The Health Information for Economic and Clinical Health Act (HITECH) portion of the American Recovery & Reinvestment Act of 2009 (ARRA) provides incentives and regulations for the use of electronic health records (EHR) by all Medicare enrolled practitioners, whether a single physician or a multiple site clinic group.
The HITECH act has three objectives:
- Use of certified EHR in a “meaning manner”,
- Use of certified EHR technology for electronic exchange of health information to improve quality of healthcare, and
- Use of certified EHR technology to submit clinical quality measures (CQM) and other such measures selected by the Secretary (of Health and Human Services).

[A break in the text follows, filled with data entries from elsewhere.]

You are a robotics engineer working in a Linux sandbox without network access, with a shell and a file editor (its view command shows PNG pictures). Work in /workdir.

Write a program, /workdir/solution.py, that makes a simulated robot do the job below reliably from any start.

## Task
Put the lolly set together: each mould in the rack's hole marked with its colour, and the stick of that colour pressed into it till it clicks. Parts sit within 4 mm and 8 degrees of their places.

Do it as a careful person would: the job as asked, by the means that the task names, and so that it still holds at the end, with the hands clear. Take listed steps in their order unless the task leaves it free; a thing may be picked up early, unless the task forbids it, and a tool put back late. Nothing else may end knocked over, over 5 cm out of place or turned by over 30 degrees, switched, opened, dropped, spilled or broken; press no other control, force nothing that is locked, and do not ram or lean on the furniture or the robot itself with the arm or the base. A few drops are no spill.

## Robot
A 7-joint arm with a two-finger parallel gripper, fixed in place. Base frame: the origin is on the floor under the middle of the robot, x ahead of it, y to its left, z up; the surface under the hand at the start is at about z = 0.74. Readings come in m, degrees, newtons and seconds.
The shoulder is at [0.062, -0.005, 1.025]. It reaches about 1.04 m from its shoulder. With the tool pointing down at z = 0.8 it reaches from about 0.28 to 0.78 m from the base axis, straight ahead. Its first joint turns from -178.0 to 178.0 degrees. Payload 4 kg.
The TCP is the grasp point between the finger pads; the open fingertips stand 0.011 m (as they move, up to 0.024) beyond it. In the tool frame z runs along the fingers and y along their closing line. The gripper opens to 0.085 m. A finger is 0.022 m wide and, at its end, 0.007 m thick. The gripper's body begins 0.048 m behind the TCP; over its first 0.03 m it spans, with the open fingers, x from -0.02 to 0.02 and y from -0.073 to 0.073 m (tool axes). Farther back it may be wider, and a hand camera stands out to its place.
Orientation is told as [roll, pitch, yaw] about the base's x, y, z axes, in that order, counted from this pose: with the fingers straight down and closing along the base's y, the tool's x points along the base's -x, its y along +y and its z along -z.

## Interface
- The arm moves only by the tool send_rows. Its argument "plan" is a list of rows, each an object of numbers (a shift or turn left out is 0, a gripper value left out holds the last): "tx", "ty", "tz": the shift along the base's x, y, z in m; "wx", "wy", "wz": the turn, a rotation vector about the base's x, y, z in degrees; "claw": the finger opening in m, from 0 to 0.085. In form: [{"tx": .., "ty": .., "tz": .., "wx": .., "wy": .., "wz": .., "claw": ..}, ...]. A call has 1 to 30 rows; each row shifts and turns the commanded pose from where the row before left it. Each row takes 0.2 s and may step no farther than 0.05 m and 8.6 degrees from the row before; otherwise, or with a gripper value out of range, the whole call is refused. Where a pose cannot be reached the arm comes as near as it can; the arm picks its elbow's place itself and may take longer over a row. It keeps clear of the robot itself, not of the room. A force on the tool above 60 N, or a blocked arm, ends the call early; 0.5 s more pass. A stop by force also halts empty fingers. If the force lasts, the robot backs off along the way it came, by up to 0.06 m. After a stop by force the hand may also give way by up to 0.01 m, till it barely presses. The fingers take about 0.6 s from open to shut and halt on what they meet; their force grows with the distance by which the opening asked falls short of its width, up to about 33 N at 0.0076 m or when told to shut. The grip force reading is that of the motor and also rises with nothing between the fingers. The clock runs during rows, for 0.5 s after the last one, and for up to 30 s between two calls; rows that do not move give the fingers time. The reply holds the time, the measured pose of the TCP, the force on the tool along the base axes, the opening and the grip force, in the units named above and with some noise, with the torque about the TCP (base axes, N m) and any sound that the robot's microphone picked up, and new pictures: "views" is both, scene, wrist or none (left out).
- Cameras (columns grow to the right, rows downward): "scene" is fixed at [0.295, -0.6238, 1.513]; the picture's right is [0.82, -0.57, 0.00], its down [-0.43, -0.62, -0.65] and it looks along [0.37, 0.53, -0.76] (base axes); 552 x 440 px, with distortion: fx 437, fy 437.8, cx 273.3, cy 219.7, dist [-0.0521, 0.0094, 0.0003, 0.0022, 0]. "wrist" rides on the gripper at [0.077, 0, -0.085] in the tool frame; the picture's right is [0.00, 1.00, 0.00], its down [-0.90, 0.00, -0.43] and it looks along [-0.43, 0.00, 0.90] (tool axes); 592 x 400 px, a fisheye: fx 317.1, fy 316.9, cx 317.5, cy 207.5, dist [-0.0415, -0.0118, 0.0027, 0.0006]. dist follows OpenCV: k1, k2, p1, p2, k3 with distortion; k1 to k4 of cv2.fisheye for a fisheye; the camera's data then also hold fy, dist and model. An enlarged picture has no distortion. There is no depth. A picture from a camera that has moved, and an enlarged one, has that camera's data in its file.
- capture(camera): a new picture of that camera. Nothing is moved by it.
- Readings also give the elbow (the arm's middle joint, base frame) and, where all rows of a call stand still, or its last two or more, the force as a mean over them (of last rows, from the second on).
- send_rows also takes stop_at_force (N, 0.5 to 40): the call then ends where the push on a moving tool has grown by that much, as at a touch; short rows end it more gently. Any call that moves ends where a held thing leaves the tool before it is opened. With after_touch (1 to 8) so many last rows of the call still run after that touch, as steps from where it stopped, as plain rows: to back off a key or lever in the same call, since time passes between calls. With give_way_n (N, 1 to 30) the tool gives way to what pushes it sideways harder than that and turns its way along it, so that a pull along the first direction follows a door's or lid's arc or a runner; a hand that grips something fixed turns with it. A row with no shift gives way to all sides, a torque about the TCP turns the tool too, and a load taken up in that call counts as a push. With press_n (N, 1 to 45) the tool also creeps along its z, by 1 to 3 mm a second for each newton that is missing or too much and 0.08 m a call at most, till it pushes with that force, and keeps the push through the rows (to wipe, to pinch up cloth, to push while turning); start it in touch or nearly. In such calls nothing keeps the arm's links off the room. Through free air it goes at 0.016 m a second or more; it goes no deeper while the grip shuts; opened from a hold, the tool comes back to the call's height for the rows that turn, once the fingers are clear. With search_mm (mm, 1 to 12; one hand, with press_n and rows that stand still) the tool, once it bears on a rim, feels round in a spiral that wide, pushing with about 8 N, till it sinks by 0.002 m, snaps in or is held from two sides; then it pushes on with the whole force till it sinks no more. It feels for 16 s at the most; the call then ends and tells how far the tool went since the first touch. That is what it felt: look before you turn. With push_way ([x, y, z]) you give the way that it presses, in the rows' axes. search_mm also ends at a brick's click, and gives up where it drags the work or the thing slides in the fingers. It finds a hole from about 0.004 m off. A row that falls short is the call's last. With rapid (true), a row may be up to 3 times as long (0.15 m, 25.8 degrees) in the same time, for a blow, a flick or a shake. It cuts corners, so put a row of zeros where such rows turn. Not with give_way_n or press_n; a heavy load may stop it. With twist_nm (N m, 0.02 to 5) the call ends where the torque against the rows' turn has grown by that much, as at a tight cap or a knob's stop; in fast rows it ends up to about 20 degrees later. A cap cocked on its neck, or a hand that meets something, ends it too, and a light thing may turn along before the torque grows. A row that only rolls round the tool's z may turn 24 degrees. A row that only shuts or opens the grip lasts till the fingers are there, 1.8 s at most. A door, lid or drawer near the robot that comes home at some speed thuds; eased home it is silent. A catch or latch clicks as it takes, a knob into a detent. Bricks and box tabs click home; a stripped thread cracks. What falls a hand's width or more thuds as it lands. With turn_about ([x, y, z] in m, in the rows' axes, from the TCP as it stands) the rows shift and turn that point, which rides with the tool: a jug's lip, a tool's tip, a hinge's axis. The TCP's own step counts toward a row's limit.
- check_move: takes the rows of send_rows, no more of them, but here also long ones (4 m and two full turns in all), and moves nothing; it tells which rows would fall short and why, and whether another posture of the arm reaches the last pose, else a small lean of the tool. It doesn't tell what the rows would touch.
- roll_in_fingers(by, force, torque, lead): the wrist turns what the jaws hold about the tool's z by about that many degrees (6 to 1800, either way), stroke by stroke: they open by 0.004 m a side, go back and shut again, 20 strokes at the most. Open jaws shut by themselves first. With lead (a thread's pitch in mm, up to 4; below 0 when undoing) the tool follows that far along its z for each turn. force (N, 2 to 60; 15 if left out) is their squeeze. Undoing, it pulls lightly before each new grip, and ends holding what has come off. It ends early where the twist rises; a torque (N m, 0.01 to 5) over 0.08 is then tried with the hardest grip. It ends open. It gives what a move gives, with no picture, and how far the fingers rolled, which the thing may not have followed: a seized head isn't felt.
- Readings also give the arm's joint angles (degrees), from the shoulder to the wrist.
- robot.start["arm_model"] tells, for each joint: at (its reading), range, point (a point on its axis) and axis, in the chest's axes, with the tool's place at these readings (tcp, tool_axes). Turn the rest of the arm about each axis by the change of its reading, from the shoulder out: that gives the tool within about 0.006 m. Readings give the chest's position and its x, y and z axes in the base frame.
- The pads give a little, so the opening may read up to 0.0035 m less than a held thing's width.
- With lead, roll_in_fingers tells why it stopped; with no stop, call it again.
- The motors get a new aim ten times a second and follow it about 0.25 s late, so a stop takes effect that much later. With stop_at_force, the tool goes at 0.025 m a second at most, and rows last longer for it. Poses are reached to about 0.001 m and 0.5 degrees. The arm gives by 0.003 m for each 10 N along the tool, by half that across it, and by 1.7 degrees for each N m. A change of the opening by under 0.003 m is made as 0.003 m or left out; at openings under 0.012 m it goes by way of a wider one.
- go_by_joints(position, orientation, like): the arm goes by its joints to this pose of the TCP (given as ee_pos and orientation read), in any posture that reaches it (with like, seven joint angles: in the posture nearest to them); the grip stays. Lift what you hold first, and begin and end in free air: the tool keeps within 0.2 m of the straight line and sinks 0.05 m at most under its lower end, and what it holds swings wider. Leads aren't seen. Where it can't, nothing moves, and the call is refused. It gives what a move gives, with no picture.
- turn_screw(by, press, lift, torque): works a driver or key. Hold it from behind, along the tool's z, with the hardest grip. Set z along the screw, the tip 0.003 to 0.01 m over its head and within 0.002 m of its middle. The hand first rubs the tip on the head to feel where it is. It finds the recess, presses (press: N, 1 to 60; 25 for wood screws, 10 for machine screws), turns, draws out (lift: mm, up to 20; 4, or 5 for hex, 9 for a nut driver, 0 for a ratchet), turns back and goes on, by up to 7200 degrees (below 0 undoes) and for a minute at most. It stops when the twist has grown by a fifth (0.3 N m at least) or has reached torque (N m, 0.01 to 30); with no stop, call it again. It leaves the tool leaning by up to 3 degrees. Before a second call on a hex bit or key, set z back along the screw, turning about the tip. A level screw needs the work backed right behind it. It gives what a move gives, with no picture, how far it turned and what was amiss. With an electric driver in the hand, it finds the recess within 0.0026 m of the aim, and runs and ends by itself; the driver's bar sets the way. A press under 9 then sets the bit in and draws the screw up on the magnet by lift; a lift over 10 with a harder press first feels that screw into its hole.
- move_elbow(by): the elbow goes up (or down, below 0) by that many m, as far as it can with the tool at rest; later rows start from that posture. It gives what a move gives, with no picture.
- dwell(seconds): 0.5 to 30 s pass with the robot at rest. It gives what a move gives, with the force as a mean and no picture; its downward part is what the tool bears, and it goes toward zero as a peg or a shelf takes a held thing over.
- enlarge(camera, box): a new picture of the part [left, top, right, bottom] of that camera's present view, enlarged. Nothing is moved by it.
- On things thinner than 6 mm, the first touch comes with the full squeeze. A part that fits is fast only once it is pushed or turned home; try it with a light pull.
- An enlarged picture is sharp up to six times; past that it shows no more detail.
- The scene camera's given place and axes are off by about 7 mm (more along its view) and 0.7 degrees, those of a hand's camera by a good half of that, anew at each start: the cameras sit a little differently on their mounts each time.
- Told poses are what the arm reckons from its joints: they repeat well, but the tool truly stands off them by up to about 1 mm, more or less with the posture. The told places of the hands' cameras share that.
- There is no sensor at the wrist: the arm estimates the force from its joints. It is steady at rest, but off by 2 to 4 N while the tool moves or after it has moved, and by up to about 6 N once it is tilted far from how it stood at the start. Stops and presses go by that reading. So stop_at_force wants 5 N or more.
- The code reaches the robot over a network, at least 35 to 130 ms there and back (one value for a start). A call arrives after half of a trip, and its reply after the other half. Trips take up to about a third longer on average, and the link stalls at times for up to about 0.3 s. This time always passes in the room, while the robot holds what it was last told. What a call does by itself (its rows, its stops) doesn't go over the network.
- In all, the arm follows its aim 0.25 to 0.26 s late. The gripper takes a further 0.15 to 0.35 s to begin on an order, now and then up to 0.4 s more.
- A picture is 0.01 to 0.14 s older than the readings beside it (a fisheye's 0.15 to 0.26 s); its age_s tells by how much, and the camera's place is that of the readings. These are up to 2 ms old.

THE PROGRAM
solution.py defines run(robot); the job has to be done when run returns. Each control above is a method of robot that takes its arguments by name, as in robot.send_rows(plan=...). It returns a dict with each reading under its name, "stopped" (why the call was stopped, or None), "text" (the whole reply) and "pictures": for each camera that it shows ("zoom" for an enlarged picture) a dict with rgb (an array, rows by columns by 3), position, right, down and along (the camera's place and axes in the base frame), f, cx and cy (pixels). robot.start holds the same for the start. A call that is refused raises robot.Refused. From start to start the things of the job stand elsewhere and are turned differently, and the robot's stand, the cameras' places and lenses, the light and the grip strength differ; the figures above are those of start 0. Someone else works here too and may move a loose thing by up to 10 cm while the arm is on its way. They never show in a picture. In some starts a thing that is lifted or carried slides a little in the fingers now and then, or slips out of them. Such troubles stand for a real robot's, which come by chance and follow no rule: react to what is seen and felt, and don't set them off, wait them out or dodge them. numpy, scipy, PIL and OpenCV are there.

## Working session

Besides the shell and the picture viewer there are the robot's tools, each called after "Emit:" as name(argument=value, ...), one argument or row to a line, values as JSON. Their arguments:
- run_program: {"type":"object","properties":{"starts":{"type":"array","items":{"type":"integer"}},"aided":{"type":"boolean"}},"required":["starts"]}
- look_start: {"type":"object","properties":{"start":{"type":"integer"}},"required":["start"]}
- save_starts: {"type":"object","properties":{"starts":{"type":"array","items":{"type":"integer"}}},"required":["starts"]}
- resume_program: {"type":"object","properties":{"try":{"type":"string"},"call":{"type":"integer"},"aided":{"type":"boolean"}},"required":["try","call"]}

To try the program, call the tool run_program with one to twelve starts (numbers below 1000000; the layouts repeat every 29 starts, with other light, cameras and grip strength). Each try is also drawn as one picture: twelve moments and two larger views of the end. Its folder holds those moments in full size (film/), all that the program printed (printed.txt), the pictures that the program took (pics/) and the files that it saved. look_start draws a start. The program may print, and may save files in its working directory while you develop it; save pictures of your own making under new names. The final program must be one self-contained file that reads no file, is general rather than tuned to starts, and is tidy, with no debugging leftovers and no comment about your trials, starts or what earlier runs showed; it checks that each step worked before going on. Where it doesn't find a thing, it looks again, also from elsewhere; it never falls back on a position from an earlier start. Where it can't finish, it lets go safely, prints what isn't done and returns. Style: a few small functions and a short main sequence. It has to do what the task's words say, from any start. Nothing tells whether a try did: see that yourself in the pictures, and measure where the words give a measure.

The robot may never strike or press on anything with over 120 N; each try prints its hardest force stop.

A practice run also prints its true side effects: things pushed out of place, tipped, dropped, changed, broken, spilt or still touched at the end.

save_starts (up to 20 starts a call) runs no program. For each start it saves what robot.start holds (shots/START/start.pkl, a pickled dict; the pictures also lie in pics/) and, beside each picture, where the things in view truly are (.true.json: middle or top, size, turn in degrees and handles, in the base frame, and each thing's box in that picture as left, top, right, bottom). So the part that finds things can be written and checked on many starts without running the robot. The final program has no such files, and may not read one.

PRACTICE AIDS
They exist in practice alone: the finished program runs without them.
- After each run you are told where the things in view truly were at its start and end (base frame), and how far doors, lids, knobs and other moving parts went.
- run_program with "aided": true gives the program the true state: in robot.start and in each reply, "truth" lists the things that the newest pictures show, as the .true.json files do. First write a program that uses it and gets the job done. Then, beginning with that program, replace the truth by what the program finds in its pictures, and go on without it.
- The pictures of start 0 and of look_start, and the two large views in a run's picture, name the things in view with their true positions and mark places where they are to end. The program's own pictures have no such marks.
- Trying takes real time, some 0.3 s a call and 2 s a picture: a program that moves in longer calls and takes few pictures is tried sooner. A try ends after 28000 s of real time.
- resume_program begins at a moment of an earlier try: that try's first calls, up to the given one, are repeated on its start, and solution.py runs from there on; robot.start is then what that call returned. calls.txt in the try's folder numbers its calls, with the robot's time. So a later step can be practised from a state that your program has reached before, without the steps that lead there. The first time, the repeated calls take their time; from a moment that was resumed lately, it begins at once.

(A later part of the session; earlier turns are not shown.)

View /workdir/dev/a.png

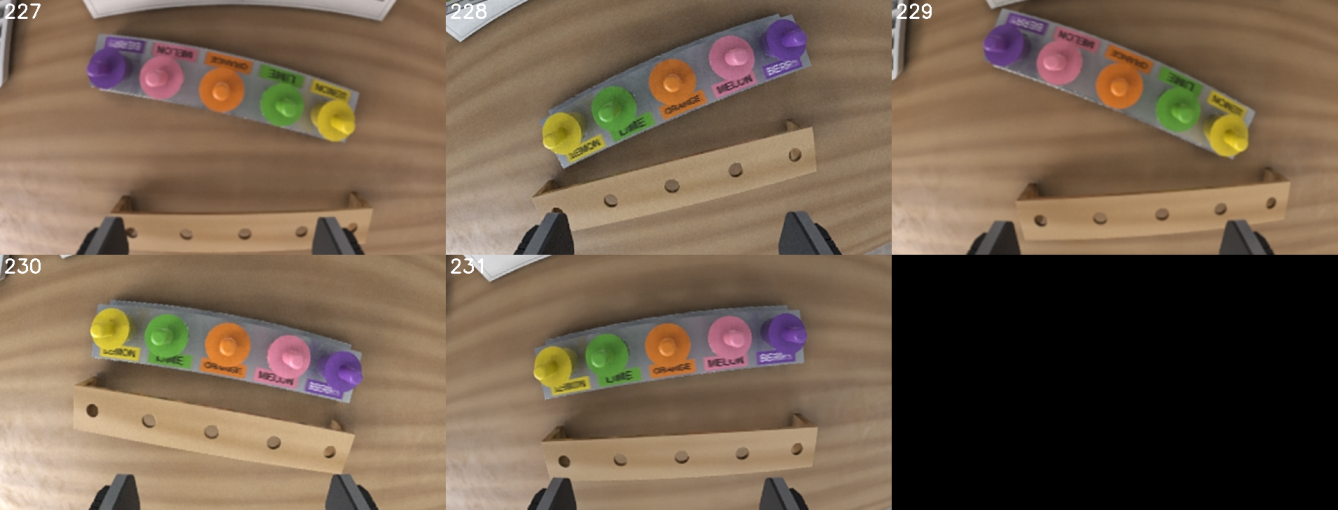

CMS stated the criteria for meaningful use is based on a series of specific objectives, each of which is tied to a measure that allows Eligible Professionals (EPs) and hospitals to demonstrate that they are meaningful users of certified EHR technology.
The use of EHR will be rolled out in stages over the next five years. For Stage 1, which began January 1, 2011, there are 25 objectives/measures for EPs. The objectives/measures have been divided into a core set and menu set. EPs and eligible hospitals must meet all objectives/ measures in the core set (15 for EPs and 14 for eligible hospitals). Where it is impossible for an EP or eligible hospital to meet a specific measure, an exclusion was defined in the final rule. If an exclusion applies to an EP or eligible hospital, then such professional or hospital does not have to meet that objective/ measure in order to be determined a meaningful EHR user. For example, if an EP has two exceptions (one for a core objective/measure and one for a menu objective/measure), the EP would need to meet the remaining 14 objectives/measures in the core set and four of the remaining nine objectives/measures in the menu set.
What are the 25 objectives/measures? Here’s a partial list:
- CPOE (Computerized Physician Order Entry) – 30% of patients seen with meds have at least one med ordered by CPOE
- eRx – >40% permissible scripts are sent electronically
- Capability to report ambulatory clinical quality measures (CQM) to CMS & State – 3 required measures, 3 elective measures
- Implement 1 clinical decision support rule
- Provide patients with an electronic copy of their health information upon request
- Provide clinical summaries for patients for each office visit
- Drug/Drug and Drug/Allergy interaction checks capability
- Record patient demographics – at least 5 specific items
- Maintain up-to-date problem list of current diagnoses per patient
- Maintain active medication list
- Maintain active medication allergy list
- Record and chart changes in vital signs
- Record smoking status for patients age 13 and up
- Demonstrate ability to exchange key clinical information among providers electronically – at least one test during 2011
- Protect electronic health information –system security capabilities
Clinical Quality Measures to Report
What are the CQM’s mentioned that must be reported to CMS and State agencies? The three required measures are:
- Hypertension/Blood Pressure Measurement
- Preventive Care & Screening for Tobacco Use Assessment and
- Cessation Intervention and Adult Weight Screening and Followup.
The three alternative measures are:
- Weight Assessment & Counseling for Children/Adolescents
- Influenza Immunization for patients age 50 and up and
- Childhood Immunization status.
This provides clinics with an understanding of what CMS wishes to target in the national population over the next 20 years.
The implementation of EHR will be spread over a five year period beginning January 1, 2011. Both the Medicare and State Medicaid (Medi-Cal) programs will provide incentives to practitioners to become compliant with EHR requirements. Under the Medicare program eligible professionals include doctors, dentists, podiatrists and chiropractors.
The Medicaid programs add nurse practitioners, certified nurse-midwives and physician assistants (if working in an FQHC or RHC) to the eligibility list.
What are the incentives? The Medicaid programs offer slightly more money and are less restrictive in their requirements. Medicare offers $44,000 maximum over a 5 year period, with an additional 10% available if the eligible professional works in a HPSA (Health Professional Shortage Area) designated service area. Medi-Cal offers $ 63,750 maximum over 6 years. These payouts will be made on a “per practitioner” basis, tied to the personal NPI identifier for each provider. Clinic and physician groups can utilize these funds to upgrade or change the site’s practice management system (hardware & software) to include all required components of an EHR.
CMS objective is to obtain widespread adoption of electronic information exchange… to facilitate the exchange of patient information among multiple sites and practitioners.
An Interesting Situation
If a physician practices strictly in a clinic setting and is compensated for patient care by that clinic, how does the clinic get reimbursed for the physician’s incentive payment? Consideration should be given by clinic management to negotiating a handover of the funds from the physician, especially if the physician utilizes the resources and practice management system of the clinic.
Obtaining widespread adoption of electronic information exchange. CMS’ objective is to obtain widespread adoption of electronic information exchange (HIE) within clinic and physician group practices in order to facilitate the exchange of patient information among multiple sites and practitioners. They believe the results will be a more standardized approach to recording patient information and a reduction in clinical redundancies and errors. The time to adopt EHR is now while financial incentives exist to assist in this transition.